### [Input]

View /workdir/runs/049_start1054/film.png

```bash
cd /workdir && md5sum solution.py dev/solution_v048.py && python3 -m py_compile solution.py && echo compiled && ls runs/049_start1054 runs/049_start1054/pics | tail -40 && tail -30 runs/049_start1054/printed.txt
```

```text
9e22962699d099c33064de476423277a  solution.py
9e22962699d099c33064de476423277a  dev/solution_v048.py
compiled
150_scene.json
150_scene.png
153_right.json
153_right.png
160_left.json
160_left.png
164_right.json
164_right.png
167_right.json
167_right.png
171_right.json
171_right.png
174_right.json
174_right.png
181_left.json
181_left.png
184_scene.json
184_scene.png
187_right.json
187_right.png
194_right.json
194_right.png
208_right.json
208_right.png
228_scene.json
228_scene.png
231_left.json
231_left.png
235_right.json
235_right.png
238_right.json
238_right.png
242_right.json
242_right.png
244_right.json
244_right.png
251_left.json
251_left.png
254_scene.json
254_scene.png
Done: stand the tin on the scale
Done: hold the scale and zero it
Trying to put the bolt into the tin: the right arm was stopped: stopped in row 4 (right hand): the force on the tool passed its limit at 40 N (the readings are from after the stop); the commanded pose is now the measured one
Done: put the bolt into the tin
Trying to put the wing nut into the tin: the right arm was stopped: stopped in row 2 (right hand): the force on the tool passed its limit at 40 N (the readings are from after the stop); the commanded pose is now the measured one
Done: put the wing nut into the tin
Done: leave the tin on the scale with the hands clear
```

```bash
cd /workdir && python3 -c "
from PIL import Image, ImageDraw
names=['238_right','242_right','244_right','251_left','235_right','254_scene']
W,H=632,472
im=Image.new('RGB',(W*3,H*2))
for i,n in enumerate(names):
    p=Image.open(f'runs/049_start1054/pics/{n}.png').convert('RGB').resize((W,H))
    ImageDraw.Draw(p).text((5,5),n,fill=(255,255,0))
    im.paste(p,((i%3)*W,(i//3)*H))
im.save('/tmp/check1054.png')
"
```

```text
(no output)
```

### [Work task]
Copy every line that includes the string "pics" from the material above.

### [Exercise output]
cd /workdir && md5sum solution.py dev/solution_v048.py && python3 -m py_compile solution.py && echo compiled && ls runs/049_start1054 runs/049_start1054/pics | tail -40 && tail -30 runs/049_start1054/printed.txt
    p=Image.open(f'runs/049_start1054/pics/{n}.png').convert('RGB').resize((W,H))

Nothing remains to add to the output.